Amazons Echo-Show-Modelle galten lange als clevere Weiterentwicklung der klassischen Echo-Lautsprecher: Ein smarter Bildschirm für den Wetterbericht, Kalender, Einkaufslisten oder den schnellen Blick auf Familienfotos. Doch das Nutzungserlebnis hat sich merklich verändert - und für viele Nutzer eher verschlechtert.
Seit einiger Zeit zeigt Amazon auf den Startbildschirmen seiner Echo-Show-Geräte deutlich mehr Werbung. „Produktempfehlungen“, Hinweise auf Streaming-Inhalte oder andere „Gesponsert“-Markierungen tauchen unten im Display auf. Einmal wegwischen? Klar, das geht. Dauerhaft abschalten? Fehlanzeige. Amazon selbst schreibt dazu nüchtern in seiner Hilfe: „Du kannst diese Anzeigen nicht ausschalten, aber eine Anzeige überspringen.“
Für viele Nutzer ist das eine bittere Pille. Denn anders als beim Fire-TV-Stick, wo Werbung schon lange allgegenwärtig ist, war der Echo Show ursprünglich als smarter Helfer im Alltag gedacht, nicht als Werbetafel auf dem Küchentresen. Die Anzeigenstrategie wird dabei nicht einmal subtil verpackt. Sie ist Amazon-typisch klar: billige oder rabattierte Hardware refinanziert sich über Werbung.
Kreative Nutzer haben schon Workarounds gefunden. Die Systemsprache auf „Englisch (Kanada)“ umstellen?
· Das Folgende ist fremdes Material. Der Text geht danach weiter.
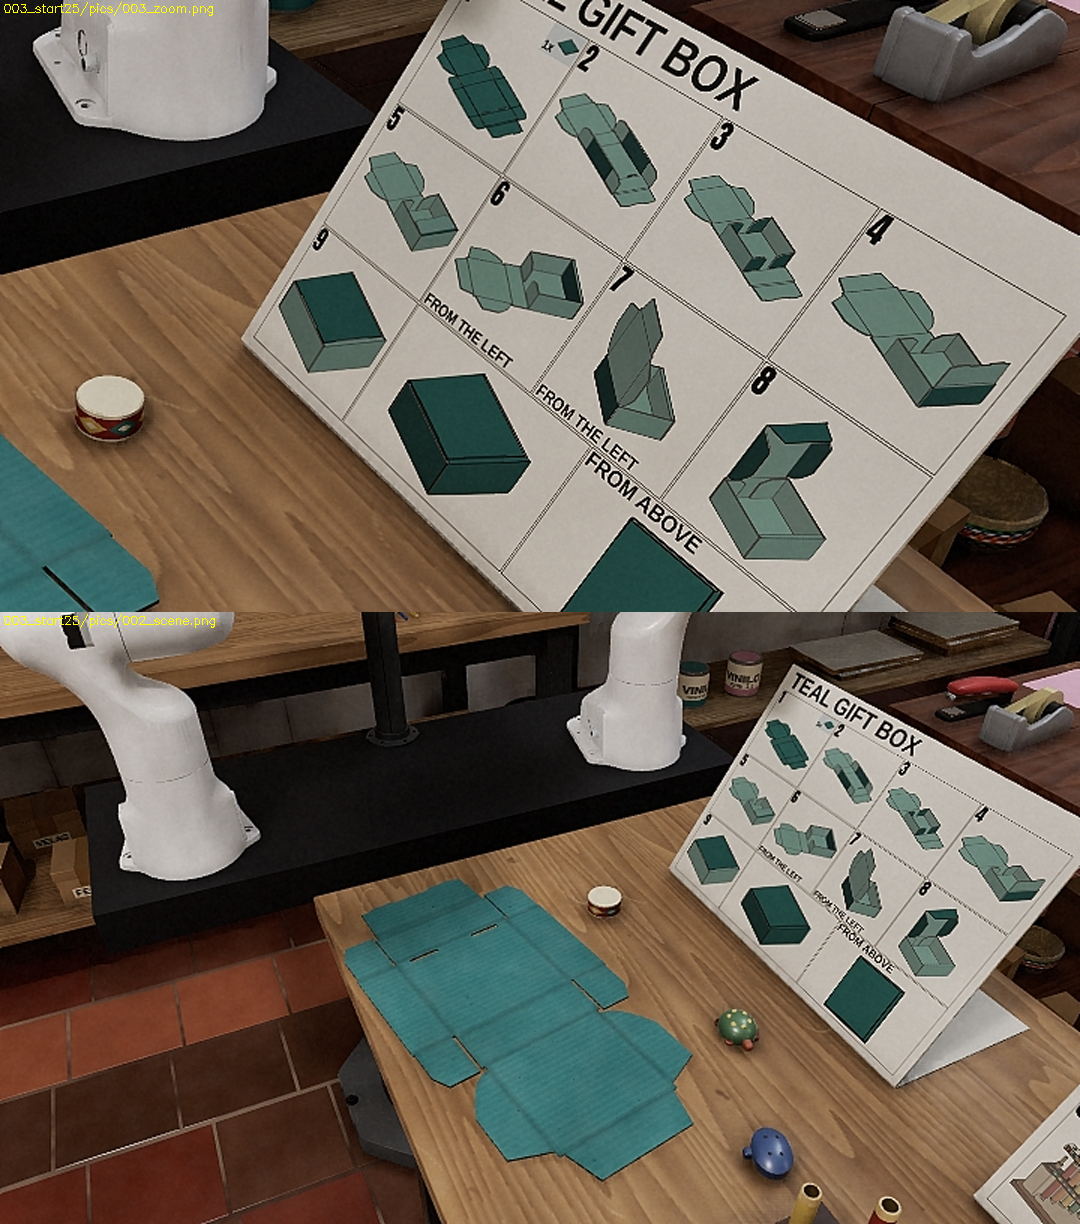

Klappt oft, schaltet die Werbung ab, aber eben auch auf Kosten von Spracheinstellungen und Lokalisierung. Ein Kinderprofil aktivieren oder den Nachtmodus dauerhaft einschalten reduziert die Werbung ebenfalls, blockiert aber viele andere Funktionen. Wer Anzeigen wirklich loswerden will, zahlt also mit Komfortverlust.
Während sich manche Nutzer damit arrangieren, wächst bei anderen die Frustration. Vor allem, weil Amazon das Modell nicht transparent als werbefinanziert vermarktet, sondern die Werbung als „Empfehlungen“ verkauft. Klar: Wer ein subventioniertes Gerät kauft, darf Werbung erwarten. Aber wer einen smarten Assistenten für den Alltag will, ist vielleicht nicht bereit, ihn dauerhaft als Werbefläche herzugeben.